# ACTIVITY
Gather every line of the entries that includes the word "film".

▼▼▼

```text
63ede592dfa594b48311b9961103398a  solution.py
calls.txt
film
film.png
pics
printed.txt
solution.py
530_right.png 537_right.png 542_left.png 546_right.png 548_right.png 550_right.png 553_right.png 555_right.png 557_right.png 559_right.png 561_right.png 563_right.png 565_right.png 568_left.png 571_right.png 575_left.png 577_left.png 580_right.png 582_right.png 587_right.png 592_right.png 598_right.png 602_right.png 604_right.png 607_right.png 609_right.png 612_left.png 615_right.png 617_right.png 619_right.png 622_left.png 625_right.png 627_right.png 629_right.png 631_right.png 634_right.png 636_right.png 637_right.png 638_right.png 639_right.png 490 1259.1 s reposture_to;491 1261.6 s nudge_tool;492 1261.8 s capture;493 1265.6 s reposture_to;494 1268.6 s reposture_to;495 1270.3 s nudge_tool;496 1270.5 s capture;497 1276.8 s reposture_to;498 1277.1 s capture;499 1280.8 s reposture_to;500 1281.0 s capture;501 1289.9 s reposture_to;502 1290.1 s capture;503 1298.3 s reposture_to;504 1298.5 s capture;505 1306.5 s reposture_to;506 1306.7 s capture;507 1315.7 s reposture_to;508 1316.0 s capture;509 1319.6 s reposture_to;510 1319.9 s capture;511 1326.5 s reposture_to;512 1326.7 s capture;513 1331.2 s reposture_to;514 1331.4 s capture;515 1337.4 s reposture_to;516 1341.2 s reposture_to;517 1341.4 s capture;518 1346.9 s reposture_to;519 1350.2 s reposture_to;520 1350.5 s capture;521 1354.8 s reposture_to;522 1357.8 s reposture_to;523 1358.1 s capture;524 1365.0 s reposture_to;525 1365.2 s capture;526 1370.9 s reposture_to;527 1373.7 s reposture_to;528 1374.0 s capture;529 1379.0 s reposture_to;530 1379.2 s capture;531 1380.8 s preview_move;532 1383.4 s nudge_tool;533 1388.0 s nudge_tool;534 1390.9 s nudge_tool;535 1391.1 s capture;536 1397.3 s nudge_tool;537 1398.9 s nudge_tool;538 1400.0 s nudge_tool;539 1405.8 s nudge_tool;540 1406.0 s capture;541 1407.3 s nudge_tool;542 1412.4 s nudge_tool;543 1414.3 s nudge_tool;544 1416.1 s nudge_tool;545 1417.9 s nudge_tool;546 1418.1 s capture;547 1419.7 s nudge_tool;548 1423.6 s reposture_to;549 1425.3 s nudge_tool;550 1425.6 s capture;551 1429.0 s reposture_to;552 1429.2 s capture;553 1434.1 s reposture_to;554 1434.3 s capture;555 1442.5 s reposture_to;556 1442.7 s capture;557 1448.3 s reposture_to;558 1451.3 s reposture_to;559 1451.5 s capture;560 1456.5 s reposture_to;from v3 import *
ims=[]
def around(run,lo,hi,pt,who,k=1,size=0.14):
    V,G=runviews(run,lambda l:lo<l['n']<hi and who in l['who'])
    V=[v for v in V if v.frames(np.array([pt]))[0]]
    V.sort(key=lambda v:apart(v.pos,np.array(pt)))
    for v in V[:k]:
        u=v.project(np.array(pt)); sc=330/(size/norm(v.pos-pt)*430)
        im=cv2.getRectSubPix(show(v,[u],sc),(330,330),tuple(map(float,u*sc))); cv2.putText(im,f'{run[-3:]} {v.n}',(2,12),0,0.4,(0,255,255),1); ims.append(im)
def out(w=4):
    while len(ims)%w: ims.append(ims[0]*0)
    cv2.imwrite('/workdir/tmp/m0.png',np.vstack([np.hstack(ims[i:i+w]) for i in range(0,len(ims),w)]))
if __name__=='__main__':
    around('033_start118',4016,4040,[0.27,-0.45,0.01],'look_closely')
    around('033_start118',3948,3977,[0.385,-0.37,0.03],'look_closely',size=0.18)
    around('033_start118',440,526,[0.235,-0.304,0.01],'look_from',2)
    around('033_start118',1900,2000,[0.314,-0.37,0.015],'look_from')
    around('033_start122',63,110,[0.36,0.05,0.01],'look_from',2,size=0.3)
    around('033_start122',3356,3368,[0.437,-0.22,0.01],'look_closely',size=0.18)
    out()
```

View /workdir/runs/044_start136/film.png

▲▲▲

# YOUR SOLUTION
film
film.png
View /workdir/runs/044_start136/film.png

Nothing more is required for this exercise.